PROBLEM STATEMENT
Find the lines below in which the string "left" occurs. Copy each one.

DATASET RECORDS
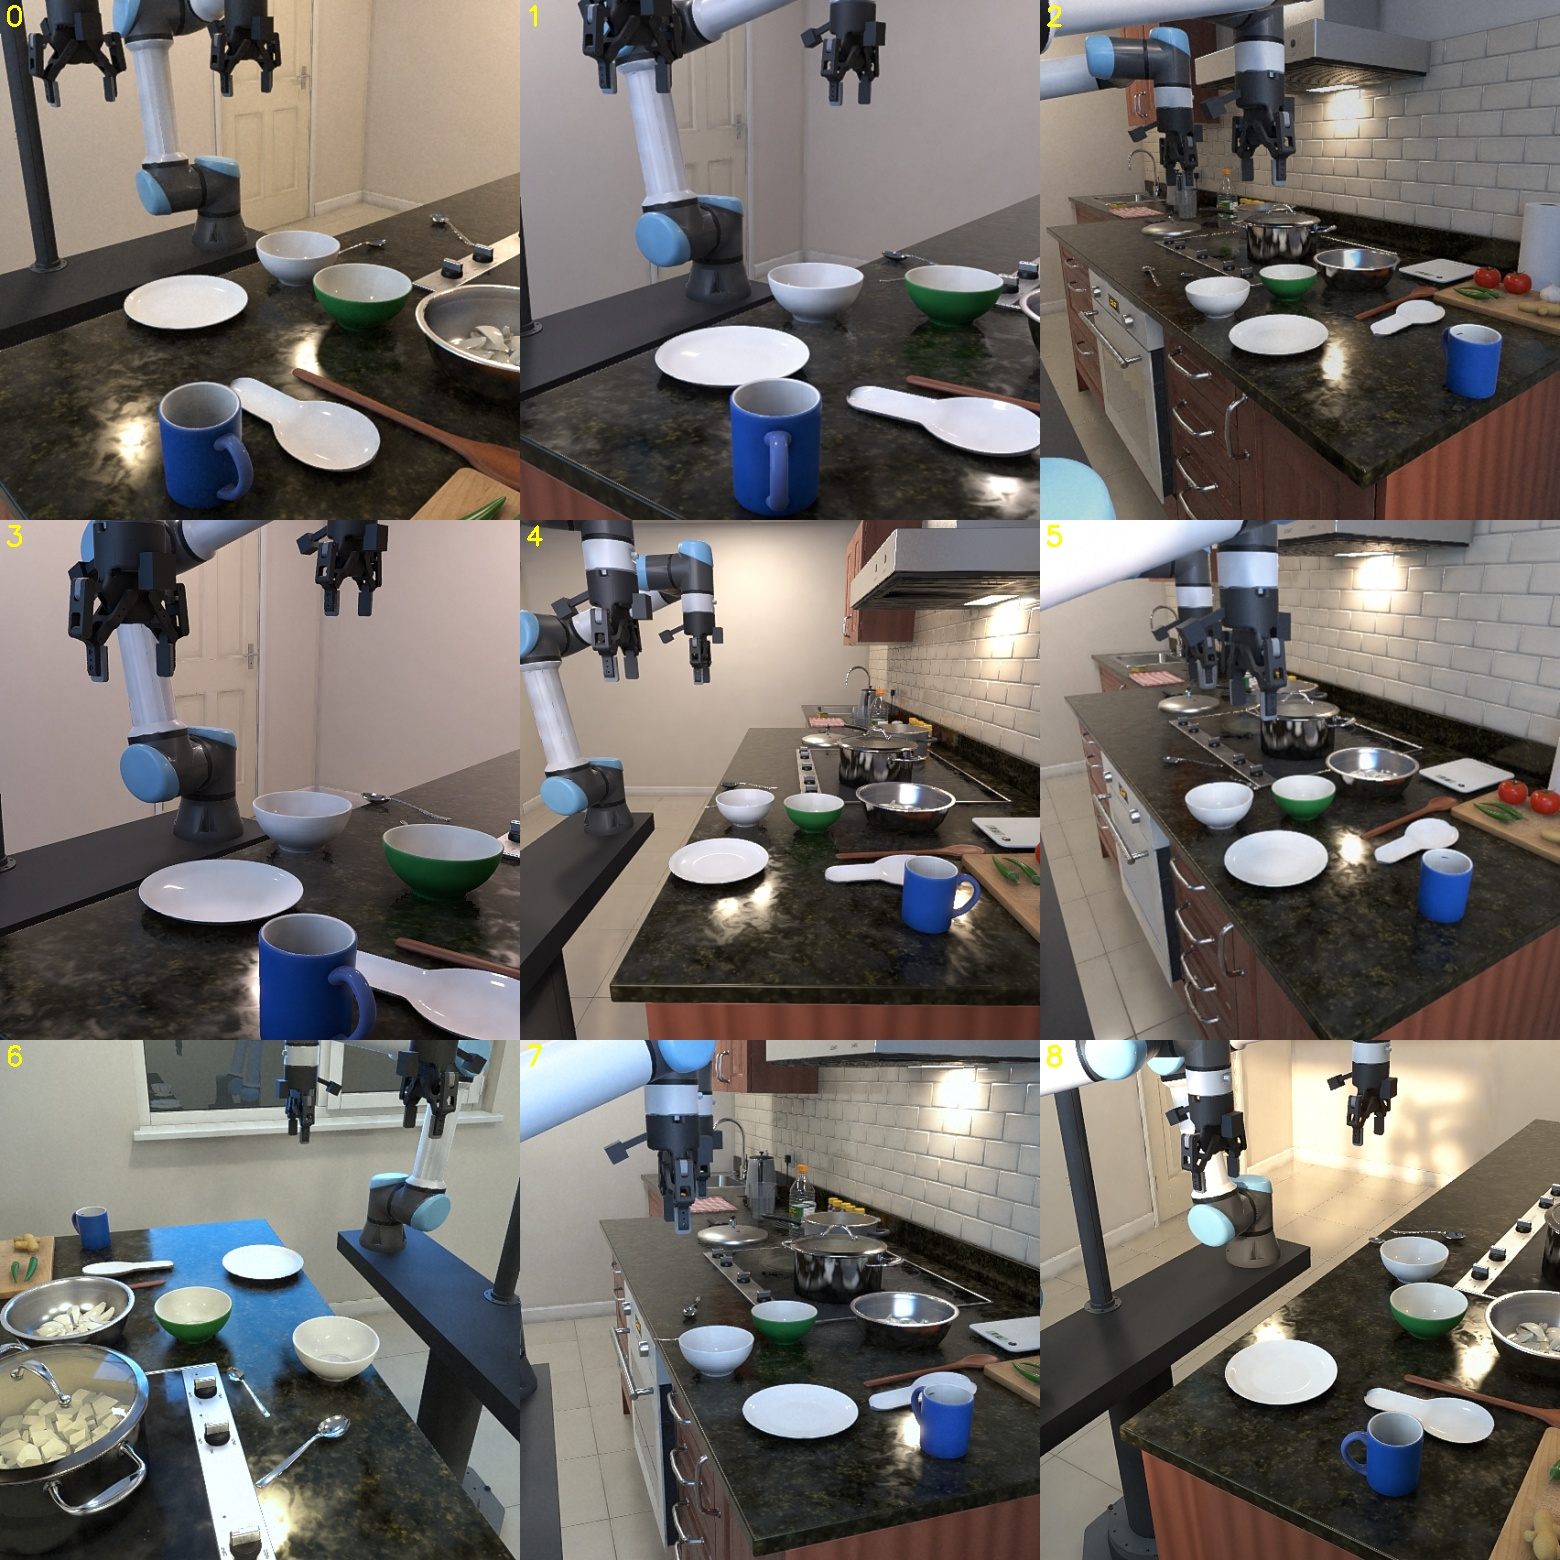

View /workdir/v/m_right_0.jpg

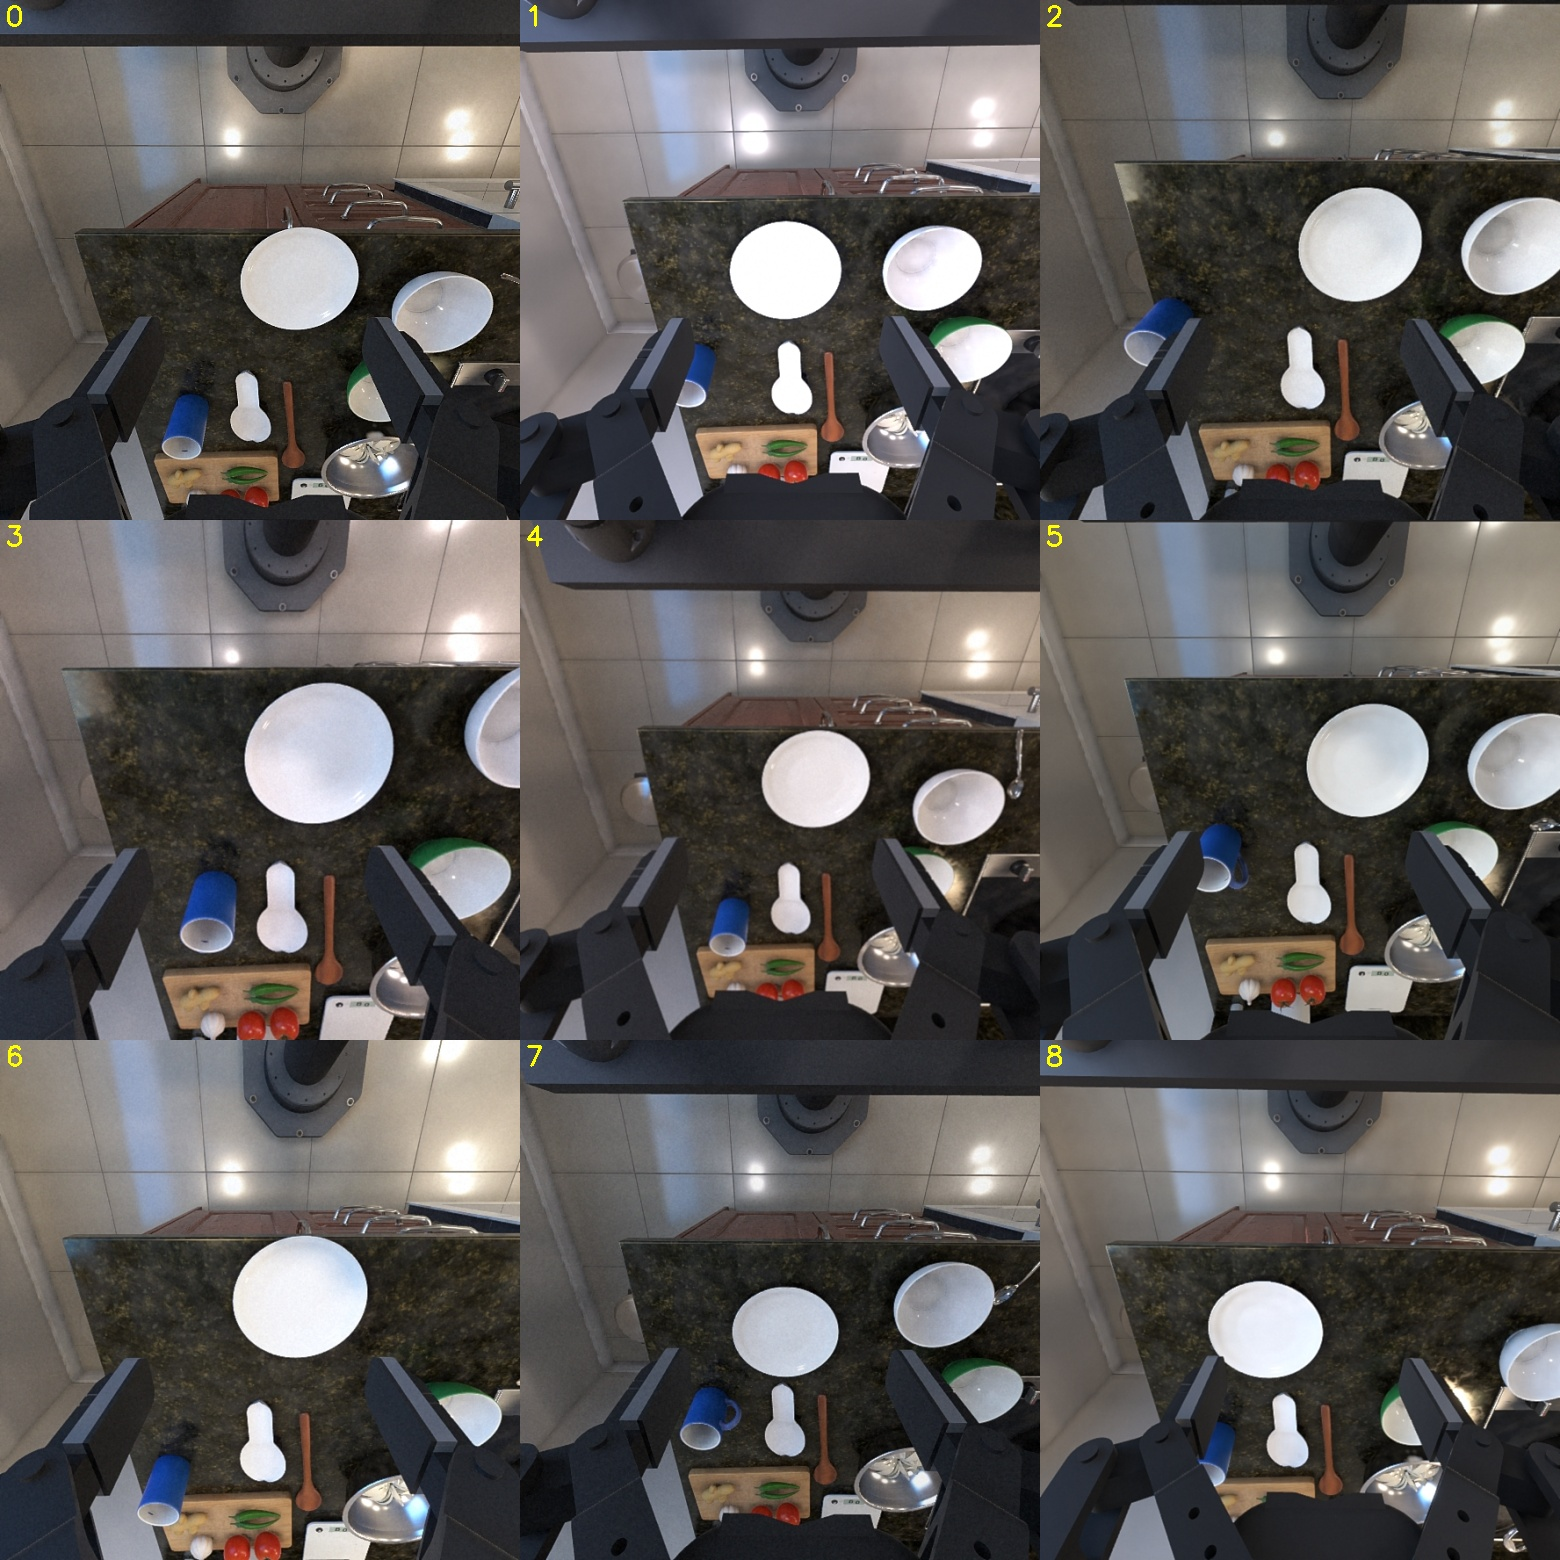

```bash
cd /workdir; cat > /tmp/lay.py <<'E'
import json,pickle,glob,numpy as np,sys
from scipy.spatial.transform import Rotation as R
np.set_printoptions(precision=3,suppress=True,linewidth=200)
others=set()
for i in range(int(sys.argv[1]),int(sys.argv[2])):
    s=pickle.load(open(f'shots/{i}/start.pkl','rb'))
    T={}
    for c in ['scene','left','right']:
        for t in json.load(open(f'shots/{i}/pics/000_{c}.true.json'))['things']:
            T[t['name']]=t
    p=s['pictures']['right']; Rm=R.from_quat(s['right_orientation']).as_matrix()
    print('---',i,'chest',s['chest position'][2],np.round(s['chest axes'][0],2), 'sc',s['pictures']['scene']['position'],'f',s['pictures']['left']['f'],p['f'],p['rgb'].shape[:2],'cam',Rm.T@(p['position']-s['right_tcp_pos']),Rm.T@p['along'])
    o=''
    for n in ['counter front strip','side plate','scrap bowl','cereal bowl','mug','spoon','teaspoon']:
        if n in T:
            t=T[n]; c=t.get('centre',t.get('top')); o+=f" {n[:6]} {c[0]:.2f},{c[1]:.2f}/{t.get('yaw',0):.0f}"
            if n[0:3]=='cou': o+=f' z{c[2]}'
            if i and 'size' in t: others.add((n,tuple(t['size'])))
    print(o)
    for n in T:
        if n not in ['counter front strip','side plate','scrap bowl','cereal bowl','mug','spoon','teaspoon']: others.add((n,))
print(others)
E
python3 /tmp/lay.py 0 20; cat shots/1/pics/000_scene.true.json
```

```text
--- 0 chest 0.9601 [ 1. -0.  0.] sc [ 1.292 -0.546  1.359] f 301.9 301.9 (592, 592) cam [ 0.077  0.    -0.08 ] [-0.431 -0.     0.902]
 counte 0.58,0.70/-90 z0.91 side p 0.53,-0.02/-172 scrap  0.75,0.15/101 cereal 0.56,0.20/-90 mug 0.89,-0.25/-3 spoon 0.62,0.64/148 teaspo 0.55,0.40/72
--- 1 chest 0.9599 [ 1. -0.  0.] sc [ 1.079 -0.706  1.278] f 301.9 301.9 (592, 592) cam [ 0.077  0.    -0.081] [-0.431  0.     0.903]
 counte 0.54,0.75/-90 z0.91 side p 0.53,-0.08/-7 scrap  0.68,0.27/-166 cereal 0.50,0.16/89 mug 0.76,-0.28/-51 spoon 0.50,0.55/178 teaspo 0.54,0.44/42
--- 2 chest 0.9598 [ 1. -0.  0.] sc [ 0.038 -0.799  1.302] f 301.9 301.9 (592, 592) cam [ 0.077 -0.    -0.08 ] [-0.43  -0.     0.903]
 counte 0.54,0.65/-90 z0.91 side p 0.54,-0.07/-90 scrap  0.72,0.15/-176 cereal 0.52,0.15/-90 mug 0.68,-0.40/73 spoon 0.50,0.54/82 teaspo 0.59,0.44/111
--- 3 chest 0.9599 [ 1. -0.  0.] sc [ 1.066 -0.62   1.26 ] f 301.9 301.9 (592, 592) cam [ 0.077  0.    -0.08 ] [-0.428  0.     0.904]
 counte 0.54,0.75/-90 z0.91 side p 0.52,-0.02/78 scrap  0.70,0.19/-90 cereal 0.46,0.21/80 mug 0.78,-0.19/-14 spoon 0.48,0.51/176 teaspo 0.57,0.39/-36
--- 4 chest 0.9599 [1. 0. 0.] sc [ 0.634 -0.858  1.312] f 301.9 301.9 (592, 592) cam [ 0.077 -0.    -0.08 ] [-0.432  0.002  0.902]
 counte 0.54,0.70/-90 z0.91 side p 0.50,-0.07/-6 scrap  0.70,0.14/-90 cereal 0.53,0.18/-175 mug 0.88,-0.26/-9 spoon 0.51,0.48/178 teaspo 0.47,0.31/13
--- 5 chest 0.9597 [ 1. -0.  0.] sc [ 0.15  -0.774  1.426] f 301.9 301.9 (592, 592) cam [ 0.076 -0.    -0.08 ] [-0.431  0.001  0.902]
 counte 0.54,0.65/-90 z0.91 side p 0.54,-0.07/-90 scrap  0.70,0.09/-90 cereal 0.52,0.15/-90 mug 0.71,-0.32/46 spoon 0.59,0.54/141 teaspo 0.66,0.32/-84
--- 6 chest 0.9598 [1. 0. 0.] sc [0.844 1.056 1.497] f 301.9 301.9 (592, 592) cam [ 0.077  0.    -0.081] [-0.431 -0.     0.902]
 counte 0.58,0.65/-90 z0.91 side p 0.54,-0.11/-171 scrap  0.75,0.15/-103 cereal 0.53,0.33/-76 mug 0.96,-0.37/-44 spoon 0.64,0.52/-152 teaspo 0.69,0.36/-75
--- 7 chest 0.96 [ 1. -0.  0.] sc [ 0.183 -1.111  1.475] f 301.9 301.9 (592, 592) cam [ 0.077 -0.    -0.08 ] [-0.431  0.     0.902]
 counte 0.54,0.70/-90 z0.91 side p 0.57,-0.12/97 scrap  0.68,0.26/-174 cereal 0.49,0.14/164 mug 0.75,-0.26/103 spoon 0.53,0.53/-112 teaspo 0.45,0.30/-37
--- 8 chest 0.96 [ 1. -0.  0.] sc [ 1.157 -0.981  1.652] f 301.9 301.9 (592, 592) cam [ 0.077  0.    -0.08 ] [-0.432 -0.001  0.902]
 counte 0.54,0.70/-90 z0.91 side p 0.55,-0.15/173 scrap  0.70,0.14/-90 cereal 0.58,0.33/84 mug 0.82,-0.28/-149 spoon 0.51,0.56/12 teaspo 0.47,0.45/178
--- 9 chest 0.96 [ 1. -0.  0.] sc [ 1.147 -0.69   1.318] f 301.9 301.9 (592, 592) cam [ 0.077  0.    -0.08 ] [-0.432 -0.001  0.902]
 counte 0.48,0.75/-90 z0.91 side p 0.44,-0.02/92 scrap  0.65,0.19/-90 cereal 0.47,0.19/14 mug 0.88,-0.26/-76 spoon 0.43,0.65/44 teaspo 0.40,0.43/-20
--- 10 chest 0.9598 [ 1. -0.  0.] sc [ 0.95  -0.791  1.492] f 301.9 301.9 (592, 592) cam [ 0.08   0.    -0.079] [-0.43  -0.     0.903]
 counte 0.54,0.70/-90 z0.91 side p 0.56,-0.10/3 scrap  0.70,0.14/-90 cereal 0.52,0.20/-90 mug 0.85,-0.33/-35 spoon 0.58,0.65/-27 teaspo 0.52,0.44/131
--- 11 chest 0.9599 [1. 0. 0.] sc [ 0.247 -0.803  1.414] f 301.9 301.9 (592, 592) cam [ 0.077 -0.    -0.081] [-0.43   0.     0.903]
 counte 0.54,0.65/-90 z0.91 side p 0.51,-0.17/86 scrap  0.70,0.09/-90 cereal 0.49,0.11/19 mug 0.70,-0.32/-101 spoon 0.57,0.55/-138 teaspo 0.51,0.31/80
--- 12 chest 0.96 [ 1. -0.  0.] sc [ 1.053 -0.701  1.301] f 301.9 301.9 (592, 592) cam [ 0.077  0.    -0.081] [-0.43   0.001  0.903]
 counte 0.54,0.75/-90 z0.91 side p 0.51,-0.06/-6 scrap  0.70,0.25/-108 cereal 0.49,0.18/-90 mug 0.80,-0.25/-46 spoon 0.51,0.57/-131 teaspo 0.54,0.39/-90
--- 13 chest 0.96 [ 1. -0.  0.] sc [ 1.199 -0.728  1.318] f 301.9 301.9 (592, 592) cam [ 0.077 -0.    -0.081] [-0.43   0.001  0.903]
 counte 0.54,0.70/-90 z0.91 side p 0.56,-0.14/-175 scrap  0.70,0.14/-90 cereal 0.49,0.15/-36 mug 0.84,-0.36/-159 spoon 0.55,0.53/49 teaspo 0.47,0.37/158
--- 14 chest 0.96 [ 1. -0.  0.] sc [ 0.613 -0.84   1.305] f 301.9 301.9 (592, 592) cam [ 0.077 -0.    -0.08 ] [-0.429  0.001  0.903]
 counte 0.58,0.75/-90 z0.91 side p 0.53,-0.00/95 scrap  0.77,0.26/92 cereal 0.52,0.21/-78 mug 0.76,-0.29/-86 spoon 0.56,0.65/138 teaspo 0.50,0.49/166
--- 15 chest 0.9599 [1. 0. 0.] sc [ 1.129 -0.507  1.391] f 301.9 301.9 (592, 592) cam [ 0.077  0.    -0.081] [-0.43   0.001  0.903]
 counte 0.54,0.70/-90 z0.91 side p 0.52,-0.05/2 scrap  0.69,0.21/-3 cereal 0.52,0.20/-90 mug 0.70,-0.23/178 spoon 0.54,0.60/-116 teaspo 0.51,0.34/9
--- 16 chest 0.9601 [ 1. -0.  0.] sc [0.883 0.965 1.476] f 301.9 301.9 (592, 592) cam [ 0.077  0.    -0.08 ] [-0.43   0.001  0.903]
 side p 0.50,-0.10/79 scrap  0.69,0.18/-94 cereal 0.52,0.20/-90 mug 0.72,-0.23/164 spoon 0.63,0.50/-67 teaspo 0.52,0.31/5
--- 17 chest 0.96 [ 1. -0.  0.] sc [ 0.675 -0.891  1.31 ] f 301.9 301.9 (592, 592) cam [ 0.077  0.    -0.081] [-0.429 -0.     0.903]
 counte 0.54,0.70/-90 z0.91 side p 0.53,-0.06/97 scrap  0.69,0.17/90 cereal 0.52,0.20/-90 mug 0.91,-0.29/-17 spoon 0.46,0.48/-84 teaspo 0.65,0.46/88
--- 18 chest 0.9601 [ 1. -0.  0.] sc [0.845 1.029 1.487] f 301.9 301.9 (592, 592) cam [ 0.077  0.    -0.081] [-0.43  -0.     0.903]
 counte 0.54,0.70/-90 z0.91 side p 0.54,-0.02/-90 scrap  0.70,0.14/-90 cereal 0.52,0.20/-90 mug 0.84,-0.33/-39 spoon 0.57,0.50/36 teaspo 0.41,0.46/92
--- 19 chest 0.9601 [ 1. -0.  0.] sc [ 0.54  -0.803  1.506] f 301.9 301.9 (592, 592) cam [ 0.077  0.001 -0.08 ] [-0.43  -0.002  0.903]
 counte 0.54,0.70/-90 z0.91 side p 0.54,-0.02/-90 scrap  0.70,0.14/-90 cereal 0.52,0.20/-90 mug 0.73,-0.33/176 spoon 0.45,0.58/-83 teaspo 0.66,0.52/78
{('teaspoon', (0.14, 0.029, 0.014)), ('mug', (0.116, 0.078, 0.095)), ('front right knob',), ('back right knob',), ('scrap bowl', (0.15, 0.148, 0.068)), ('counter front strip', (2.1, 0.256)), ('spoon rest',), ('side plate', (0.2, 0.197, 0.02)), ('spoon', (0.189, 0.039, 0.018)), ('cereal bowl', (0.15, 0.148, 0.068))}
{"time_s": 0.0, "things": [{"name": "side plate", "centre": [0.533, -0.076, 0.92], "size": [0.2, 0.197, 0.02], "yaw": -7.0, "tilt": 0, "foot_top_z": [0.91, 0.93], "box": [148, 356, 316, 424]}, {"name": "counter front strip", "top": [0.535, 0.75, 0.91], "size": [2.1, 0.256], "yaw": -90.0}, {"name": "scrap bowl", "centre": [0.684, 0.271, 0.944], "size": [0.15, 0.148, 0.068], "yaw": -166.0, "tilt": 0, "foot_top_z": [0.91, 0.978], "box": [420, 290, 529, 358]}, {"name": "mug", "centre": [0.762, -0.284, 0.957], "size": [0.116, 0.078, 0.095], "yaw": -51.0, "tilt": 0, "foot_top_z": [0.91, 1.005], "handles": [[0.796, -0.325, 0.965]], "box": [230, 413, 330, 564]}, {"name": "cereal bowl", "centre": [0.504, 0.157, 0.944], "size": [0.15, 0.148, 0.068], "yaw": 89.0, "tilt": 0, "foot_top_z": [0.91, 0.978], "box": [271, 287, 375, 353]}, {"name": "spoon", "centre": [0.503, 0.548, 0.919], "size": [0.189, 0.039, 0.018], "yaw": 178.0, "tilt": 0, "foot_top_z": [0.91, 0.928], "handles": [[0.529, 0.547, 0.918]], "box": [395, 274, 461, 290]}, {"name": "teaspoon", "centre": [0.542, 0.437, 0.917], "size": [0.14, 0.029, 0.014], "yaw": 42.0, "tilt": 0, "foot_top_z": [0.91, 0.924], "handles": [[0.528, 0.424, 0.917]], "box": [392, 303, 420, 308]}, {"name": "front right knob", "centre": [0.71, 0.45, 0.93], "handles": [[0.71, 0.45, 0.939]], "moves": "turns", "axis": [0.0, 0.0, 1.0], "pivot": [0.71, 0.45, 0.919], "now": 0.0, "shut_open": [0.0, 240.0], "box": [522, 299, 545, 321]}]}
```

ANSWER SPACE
    for c in ['scene','left','right']:
    print('---',i,'chest',s['chest position'][2],np.round(s['chest axes'][0],2), 'sc',s['pictures']['scene']['position'],'f',s['pictures']['left']['f'],p['f'],p['rgb'].shape[:2],'cam',Rm.T@(p['position']-s['right_tcp_pos']),Rm.T@p['along'])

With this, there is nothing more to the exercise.